Surge in healthcare costs making stop loss insurance more attractive

Health benefits provider speaks about its new partnership

Surge in healthcare costs making stop loss insurance more attractive

Life & Health

By Gia Snape

Medical stop loss insurance is becoming an increasingly attractive option for employers amid the surge in health benefits costs across in the United States, according to a leader at Independence Blue Cross.

Stop loss insurance can protect employers who take on the financial risk of providing health insurance for their employees against large, unpredictable, or catastrophic losses from higher-than-anticipated claims.

“The price of new treatments, therapies and drugs, and advancements in medicine overall, for both chronic and acute diseases that may require transplants or significant care, are continuing to rise,” said Mike Sullivan (pictured), executive vice president and president of diversified markets at Independence Blue Cross (Independence).

“We’ve seen the overall cost of health care rise significantly over the last number of years and that’s really driving up the number of large claims we’re seeing.”

Stop loss insurance partnership

To better support employers, Independence has partnered with financial services giant Sun Life US to provide stop loss insurance for Independence’s self-funded group customers.

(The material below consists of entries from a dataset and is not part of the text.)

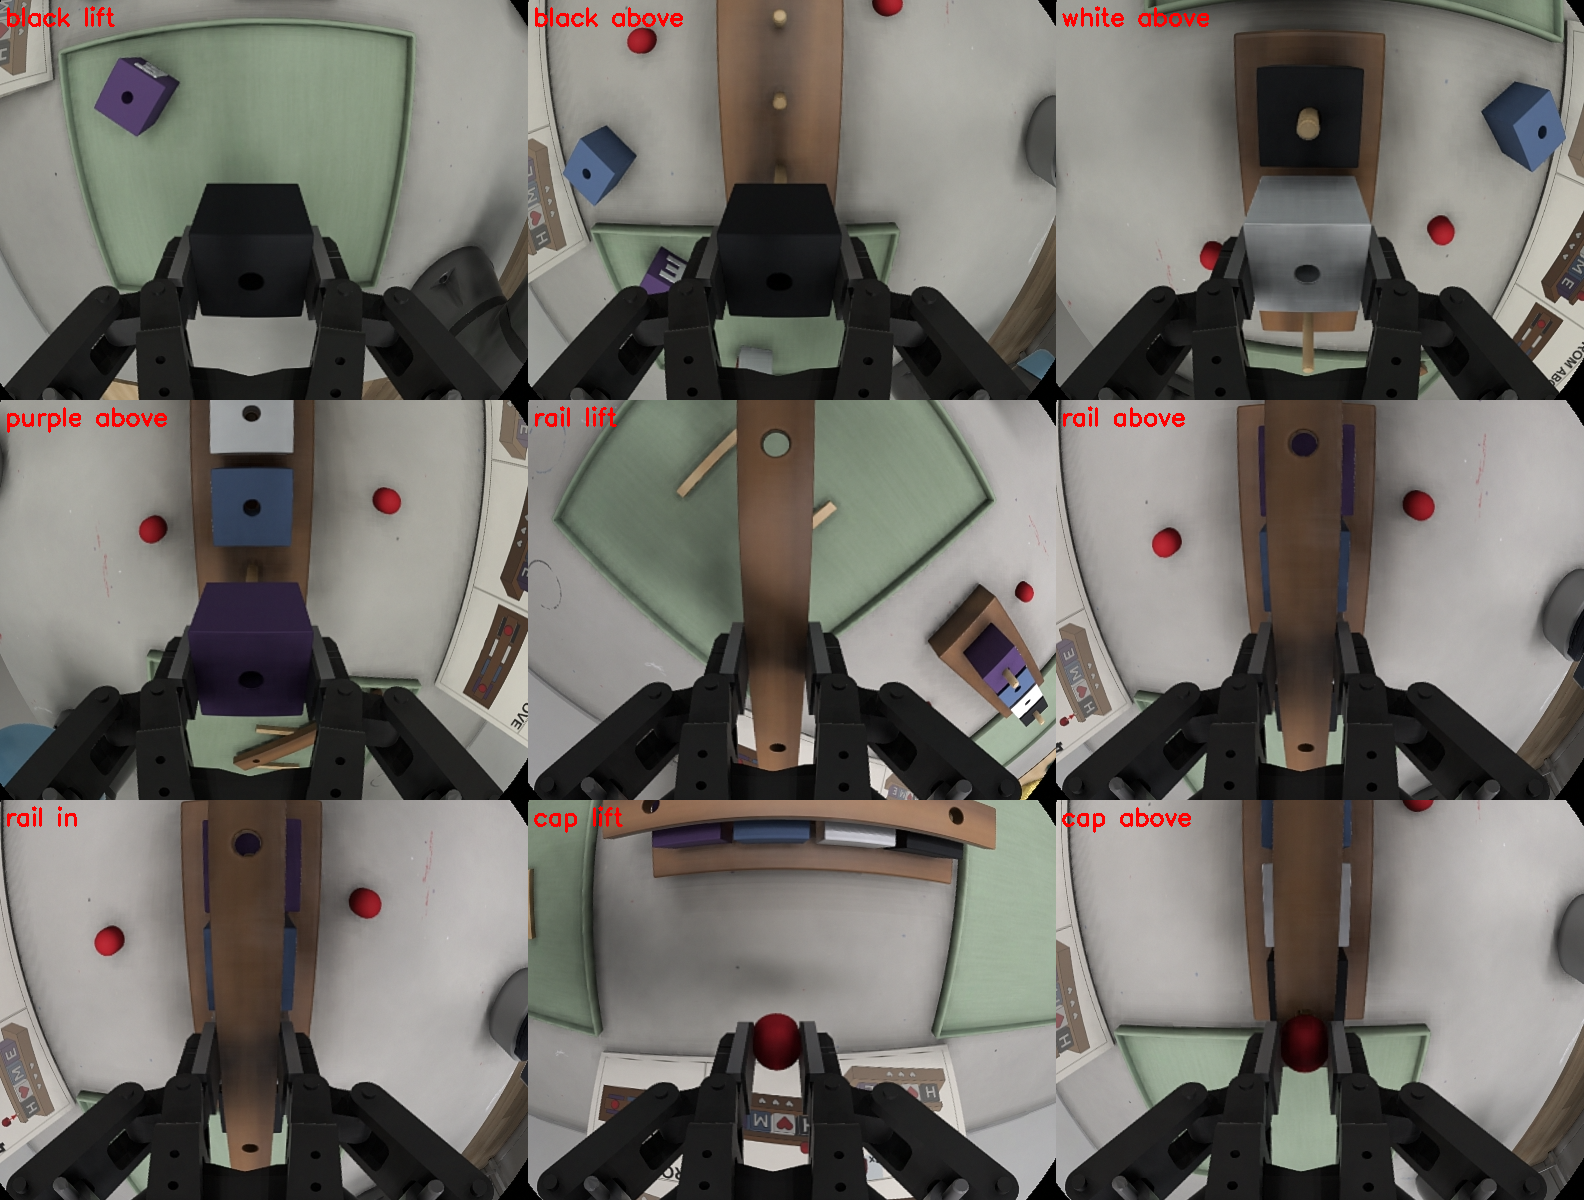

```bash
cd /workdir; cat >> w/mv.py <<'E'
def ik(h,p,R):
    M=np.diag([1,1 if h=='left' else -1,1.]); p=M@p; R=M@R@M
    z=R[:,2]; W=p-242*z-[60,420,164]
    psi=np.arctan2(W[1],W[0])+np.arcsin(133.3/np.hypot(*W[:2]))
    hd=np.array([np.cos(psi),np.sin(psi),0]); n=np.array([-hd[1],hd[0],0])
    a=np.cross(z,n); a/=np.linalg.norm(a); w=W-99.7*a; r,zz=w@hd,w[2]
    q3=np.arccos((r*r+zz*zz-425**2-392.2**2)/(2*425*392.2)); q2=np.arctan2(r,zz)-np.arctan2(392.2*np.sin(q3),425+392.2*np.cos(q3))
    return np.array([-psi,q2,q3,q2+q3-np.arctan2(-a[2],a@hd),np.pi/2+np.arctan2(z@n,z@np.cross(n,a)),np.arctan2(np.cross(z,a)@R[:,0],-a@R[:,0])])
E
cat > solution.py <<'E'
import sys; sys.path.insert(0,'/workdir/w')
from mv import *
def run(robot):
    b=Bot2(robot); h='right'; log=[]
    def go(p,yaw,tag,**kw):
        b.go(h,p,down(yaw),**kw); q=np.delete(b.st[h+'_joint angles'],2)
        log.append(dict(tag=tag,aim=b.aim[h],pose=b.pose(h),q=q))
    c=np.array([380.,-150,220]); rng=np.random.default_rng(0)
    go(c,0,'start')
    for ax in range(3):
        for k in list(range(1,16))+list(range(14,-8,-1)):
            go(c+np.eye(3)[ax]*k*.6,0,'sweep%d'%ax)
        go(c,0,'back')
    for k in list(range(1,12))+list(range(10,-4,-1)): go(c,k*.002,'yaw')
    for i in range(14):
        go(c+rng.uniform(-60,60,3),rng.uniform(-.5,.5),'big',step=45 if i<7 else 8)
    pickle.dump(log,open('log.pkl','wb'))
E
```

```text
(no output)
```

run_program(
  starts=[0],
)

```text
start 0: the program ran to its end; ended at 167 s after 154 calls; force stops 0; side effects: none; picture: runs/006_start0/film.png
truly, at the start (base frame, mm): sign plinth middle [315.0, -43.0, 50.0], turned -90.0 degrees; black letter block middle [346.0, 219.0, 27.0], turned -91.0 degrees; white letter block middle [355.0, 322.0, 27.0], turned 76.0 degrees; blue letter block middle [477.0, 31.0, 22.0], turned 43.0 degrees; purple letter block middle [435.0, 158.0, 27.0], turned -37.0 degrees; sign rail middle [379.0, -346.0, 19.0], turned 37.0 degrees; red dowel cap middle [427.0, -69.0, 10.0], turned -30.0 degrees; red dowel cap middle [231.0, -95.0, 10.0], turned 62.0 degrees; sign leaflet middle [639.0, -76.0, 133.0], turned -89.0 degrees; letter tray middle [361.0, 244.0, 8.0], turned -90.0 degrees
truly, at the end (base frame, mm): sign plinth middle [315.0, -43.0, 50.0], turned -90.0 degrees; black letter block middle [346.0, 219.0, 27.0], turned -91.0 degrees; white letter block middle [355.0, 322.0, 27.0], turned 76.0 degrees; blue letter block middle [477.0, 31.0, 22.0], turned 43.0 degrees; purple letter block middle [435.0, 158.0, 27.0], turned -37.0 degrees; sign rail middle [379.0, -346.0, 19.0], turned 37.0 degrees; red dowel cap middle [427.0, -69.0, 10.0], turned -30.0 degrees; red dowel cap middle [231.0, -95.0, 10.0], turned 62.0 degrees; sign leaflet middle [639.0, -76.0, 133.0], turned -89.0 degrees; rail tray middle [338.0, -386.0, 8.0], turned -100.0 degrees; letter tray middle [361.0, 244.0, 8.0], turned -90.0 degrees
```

Independence is a health insurance provider in southeastern Philadelphia and an independent licensee of the Blue Cross and Blue Shield Association.

It aims to offers a comprehensive approach to self-funded customers’ health plans that helps them balance and optimize healthcare costs while enhancing their employees’ healthcare experience and overall well-being.

The medical stop loss insurance program features:

  • Customizable solutions with competitive pricing and reduced fees for Independence Blue Cross groups
  • Reporting with actionable insights for employers to make decisions about their self-funded plans
  • Cash flow solutions with an advance funding program to pay claims at the time they are received, rather than waiting for a reimbursement check after they are paid

The choice to collaborate with Sun Life came after a strategic search among national carriers, according to Sullivan.

“It was a shared vision on how to best meet the needs of our customers that made this the right fit for Independence. With Sun Life, we can add even more value to our employer groups plans,” he said.

The new program will be effective January 1, 2024, but select benefits will be available now through the end of 2023 for new Independence self-funded employer groups who choose Sun Life for stop loss insurance. 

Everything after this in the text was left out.